As the stakeholders’ information has it, “of the aforementioned amount, Avanta used only around 2,531,000,000 roubles to finance the construction of the residential complexes as part of fulfilling Investment Contract #1.
This is the amount that Polonsky’s company transferred to Federal Centre of Social Development CJSC (FCSD). To make things clear, FCSD is a company that signed an investment contract with the Moscow government in 2002, meaning that it has been around a lot longer than Avanta. As far as the Moscow government is concerned, all of the contractual obligations lie with FCSD. The company did all of the initial construction work, including the design documentation, setting up the utilities and resettling the people from the torn-down five-story residential buildings, where new residential buildings are currently being built. The company then brought in Mirax Group in 2006 as a co-investor.
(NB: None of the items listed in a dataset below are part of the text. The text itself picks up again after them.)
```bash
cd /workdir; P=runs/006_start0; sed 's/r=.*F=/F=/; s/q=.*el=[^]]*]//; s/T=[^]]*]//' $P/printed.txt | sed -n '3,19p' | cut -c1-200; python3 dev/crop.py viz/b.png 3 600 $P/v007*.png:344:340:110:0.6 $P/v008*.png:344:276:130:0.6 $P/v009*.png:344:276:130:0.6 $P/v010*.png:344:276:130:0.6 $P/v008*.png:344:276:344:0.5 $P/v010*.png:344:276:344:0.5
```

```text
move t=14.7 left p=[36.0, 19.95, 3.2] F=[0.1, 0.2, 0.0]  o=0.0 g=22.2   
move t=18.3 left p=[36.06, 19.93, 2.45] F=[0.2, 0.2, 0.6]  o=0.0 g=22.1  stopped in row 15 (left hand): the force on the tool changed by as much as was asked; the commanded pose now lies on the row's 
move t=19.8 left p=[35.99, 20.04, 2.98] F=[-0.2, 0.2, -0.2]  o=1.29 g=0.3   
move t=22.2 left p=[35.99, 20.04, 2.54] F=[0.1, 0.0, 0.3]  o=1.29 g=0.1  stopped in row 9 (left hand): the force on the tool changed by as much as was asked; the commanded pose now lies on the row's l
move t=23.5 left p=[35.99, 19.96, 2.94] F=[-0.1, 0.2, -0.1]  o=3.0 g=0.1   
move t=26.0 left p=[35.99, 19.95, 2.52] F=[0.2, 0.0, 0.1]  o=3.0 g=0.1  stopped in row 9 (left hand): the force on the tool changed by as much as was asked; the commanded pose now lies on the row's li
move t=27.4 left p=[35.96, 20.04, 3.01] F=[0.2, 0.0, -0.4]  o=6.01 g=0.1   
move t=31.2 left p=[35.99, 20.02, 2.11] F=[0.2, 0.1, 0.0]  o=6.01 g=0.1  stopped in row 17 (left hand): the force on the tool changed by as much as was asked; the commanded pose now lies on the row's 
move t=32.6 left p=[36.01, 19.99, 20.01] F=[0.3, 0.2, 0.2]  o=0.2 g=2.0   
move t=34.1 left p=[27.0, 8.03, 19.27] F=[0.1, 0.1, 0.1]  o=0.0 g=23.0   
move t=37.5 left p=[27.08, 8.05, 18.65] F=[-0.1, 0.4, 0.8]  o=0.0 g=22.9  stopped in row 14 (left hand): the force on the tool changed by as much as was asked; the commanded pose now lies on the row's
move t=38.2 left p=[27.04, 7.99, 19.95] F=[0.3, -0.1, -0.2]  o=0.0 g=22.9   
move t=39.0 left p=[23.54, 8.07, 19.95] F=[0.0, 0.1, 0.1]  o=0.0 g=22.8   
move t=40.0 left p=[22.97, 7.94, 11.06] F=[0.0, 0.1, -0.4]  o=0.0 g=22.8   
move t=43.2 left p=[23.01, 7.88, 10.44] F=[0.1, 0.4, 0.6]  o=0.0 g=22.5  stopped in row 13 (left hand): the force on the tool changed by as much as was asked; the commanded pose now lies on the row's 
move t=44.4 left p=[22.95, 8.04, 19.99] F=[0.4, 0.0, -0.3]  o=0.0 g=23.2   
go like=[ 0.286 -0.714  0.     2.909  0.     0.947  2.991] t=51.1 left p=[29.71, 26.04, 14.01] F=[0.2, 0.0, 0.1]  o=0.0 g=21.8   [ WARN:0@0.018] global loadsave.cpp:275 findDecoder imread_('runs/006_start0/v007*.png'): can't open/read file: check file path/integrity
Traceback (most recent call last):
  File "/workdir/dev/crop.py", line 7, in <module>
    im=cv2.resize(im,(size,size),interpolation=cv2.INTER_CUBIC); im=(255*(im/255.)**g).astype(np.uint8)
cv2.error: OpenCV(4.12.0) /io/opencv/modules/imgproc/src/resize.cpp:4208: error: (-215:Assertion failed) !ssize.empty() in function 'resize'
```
After having collected the money, Polonsky set to work constructing the complex. So, in other words, there are no grounds to suppose that he had concocted some “bad” scheme beforehand. In 2008, however, the economic crisis hit, and Polonsky was forced to pay up on his loans that came about from other projects he was conducting. Meanwhile, Avanta stopped financing the Kutuzovsky Mile project. The residential complex’s construction came to a halt, and then some time later FCSD terminated the contract unilaterally. Pyotr Ivanov, the company’s director, asserts that the contract stipulated such action as possible (see comments). Polonsky’s organisations, however, disputed FCSD’s decision in commercial court, but lost, and then lost again in their appeal.
So then the question arises as to why the construction project came to a screeching halt, if Avanta was supposed to have more than 3 billion roubles on its accounts. The stakeholders to have signed the collective letter presuppose, “The remaining funds were siphoned off for fulfilling other projects conducted by Mirax Group Corporation and for the personal needs of the Corporation’s head Sergei Polonsky.”
This, of course, is only speculation, but the stakeholders made their appeal to the prosecutor’s office to find out just how founded this speculation is. Novaya Gazeta’s editorial board, nonetheless, does have a copy of a statement from the settlements accounts of Avanta LLC from 22 March 2007 to 9 February 2010 (see table).
For example, Avanta lent 832 million roubles to MIK-SM LLC and 735 million roubles to CJSC Mirax-Fili. Here, though, there is some logic: the first organisation was the general subcontractor, while the second was the technical client of the Kutuzovsky Mile construction project at the time when Polonsky was running it.
At the same time, the loan repayment and payment for agreeing to terminate a co-investment contract in favour of CJSC Stroimontazh Investment and Industrial Company (Mirax Group) come as very odd. Since it’s not a loan but rather an irretrievable expense for needs that have nothing to do with Kutuzovsky Mile.
Avanta also lent money to organisations carrying out the Federation Tower project: CJSC Bashnya Federation Management (270 million roubles), CJSC Mirax-City (310 million roubles), Polonsky’s Kursky Train Station project (Infotriumph, 210 million roubles). In other words, does the “hoodwinked investors’” money lie at the foundation of the Federation Tower?